The first R68A cars were delivered to New York on April 12, 1988, and transferred to TA facilities the following day. The cars replaced all of the remaining R10s, R27s, and unrebuilt R30s, all of which were retired between 1989 and 1993. The R68As were built with American and Japanese parts.

The R68As' first entry to revenue service was on May 18, 1988, on the Bronx and Manhattan half of the divided D train with the first fleet consisting of the consist 5010-5001-5006-5008-5009-5007-5004-5005. Originally, the R68A order was supposed to be a second option order of the R68. However, due to poor performance from the R68 cars produced by Westinghouse-Amrail, along with other issues, the MTA gave the order to Kawasaki, with an offer of $958,000 per car versus Westinghouse-Amrail's offer of $1,012,200 per car.

===Replacement===
The R68As are scheduled to remain in service until at least 2025–30. In 2010, the MTA proposed mid-life technological upgrades for the R68As, including LED destination signs and automated announcements. These upgrades were not implemented.

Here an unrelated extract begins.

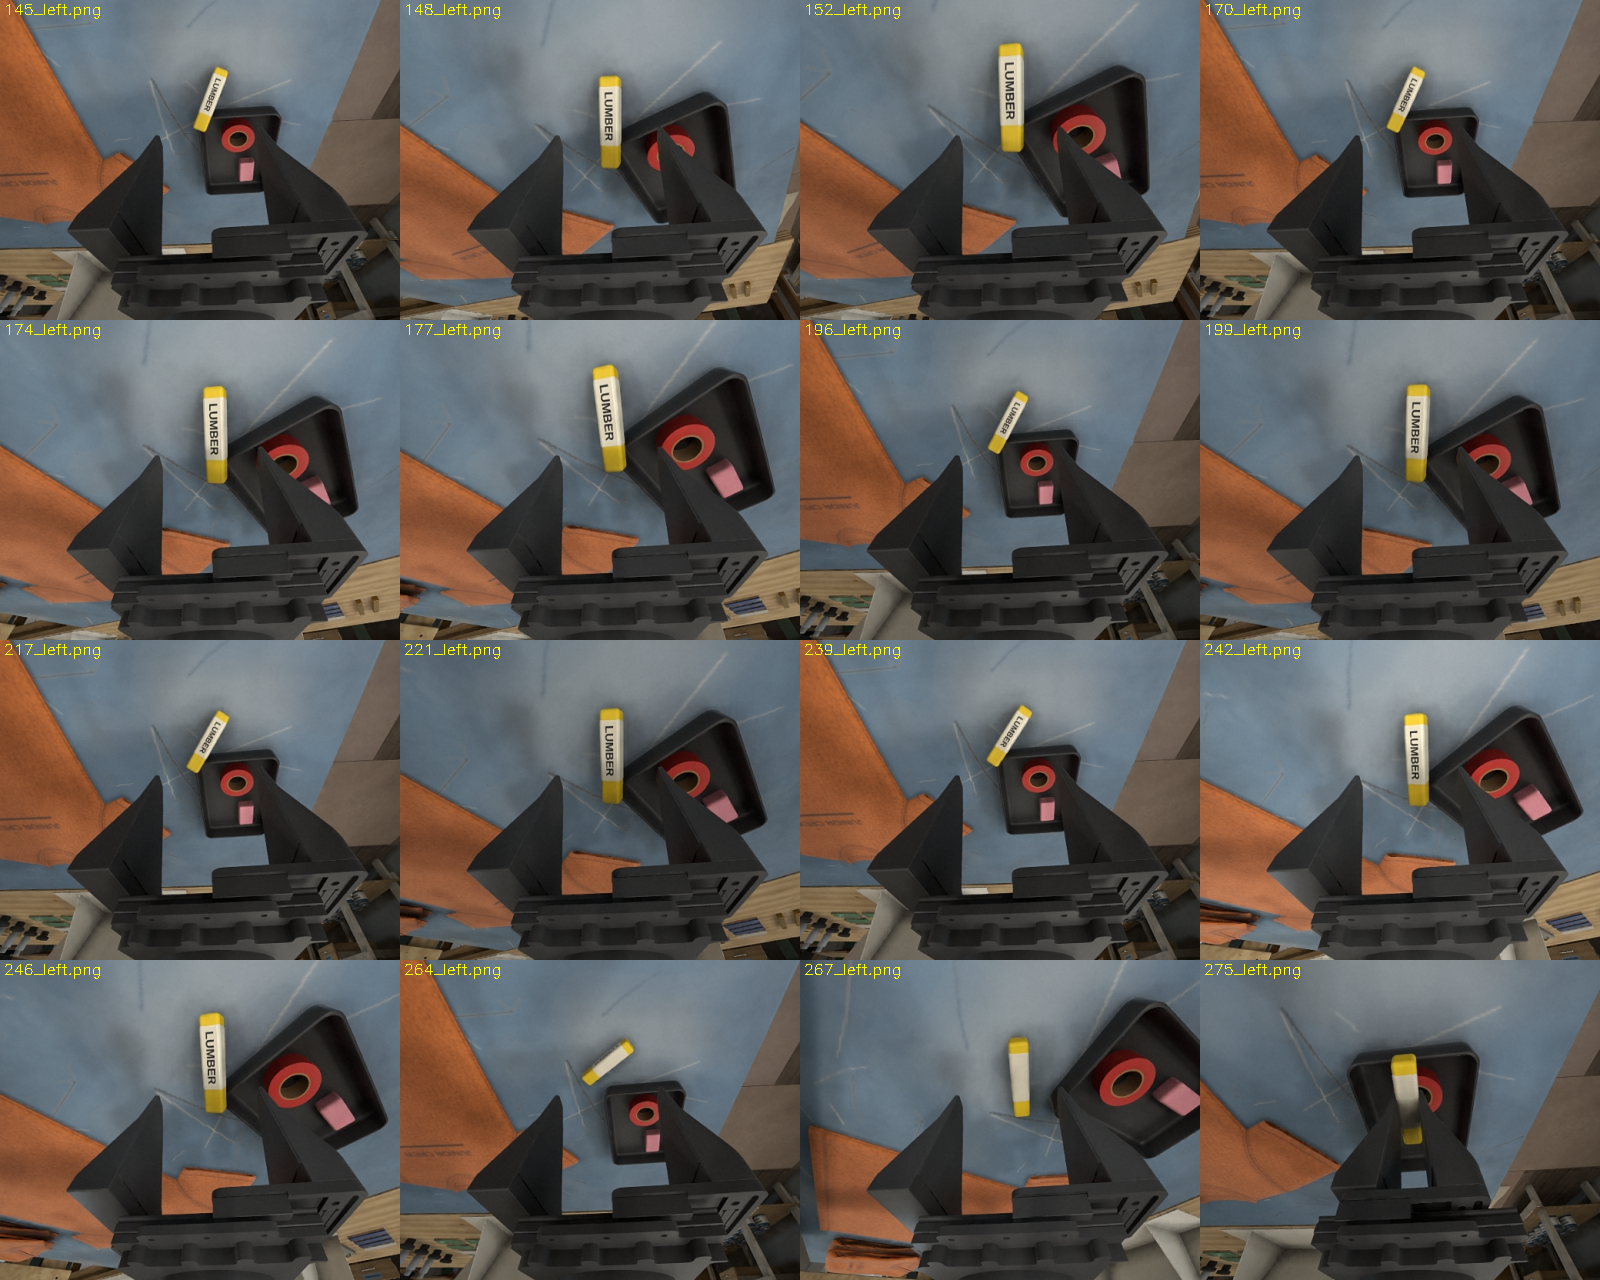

In June 2023, the MTA released a document advertising an RFP for the R262 and R268 models, the latter of which is likely to replace the R68 and R68A. In September 2024, the MTA further indicated that a handful of R68 and R68A cars would be retired by R211 cars. The MTA also wanted to replace the rest of the R68 and R68A fleet with 355 new 60 ft cars, thereby retiring the last remaining 75 ft cars in the New York City Subway system's revenue fleet.